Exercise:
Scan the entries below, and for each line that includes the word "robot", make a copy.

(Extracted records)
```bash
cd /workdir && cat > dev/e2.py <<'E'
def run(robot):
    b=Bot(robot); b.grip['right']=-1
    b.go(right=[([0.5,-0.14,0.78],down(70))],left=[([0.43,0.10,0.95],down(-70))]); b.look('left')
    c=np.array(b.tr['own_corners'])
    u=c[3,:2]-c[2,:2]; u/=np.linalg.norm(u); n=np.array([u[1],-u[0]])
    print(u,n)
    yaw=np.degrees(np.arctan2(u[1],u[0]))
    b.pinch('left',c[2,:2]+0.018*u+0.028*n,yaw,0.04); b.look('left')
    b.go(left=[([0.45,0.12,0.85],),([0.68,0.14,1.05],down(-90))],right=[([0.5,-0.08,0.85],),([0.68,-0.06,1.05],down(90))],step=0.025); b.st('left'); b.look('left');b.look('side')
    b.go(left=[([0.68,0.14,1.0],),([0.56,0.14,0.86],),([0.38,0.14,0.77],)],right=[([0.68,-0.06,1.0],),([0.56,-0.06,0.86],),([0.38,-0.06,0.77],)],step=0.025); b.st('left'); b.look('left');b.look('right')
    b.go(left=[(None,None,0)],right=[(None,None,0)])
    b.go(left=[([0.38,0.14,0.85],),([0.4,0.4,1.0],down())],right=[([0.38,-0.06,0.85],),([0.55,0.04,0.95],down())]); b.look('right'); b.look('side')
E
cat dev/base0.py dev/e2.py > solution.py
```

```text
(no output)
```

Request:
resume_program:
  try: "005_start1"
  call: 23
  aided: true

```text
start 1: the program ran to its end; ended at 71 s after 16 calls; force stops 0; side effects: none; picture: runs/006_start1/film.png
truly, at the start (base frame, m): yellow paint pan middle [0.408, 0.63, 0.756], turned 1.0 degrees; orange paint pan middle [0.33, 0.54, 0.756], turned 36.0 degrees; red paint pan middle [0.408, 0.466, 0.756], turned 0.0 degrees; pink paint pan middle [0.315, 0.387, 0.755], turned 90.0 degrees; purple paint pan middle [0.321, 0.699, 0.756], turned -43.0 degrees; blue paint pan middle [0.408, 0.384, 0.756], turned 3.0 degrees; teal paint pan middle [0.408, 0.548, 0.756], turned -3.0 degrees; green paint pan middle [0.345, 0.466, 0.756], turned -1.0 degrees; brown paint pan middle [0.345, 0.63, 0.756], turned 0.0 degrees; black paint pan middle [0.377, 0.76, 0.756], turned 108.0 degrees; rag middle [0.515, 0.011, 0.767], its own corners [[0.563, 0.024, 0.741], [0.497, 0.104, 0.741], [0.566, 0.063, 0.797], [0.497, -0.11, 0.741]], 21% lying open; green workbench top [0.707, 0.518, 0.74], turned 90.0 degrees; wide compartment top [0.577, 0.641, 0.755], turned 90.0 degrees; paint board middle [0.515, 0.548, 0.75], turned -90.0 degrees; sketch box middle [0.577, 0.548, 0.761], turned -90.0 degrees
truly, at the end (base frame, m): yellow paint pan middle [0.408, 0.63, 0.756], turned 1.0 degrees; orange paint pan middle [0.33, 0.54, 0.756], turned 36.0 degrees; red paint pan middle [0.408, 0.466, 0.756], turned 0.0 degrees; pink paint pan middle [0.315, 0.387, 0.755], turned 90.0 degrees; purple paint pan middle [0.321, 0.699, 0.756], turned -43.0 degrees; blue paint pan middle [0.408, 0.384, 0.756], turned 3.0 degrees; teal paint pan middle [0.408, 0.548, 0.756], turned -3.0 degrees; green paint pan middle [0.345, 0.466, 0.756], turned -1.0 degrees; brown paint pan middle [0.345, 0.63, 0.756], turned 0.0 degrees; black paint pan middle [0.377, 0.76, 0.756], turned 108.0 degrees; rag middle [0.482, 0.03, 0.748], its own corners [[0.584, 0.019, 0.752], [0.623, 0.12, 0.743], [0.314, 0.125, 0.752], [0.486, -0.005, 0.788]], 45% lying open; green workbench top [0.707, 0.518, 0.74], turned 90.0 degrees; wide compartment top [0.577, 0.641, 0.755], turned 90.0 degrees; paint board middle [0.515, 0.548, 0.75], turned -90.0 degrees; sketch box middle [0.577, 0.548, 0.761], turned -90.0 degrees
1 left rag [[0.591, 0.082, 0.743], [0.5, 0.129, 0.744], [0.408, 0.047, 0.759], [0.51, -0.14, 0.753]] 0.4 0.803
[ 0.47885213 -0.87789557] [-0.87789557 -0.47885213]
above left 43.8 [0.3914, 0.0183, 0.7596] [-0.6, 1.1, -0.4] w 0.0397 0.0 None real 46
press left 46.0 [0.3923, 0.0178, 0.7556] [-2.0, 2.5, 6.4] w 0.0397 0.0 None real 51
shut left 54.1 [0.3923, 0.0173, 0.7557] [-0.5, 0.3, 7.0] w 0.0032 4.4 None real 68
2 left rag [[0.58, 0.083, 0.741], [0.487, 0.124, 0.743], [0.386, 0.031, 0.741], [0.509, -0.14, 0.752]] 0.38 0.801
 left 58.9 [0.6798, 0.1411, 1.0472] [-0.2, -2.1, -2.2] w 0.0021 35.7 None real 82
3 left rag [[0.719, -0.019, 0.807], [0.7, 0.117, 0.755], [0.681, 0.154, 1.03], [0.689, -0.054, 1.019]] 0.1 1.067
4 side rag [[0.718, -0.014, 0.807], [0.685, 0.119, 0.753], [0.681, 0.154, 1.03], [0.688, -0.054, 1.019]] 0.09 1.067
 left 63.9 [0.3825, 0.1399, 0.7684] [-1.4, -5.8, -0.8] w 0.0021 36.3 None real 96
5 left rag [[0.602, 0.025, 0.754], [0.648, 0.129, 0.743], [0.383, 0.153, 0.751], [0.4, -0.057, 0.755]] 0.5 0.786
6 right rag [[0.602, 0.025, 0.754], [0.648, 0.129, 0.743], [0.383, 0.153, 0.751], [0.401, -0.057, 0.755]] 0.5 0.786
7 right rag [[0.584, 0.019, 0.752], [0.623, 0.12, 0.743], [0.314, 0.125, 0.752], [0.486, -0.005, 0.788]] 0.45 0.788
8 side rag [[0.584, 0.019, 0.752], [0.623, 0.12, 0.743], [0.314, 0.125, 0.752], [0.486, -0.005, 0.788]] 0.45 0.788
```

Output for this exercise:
def run(robot):
    b=Bot(robot); b.grip['right']=-1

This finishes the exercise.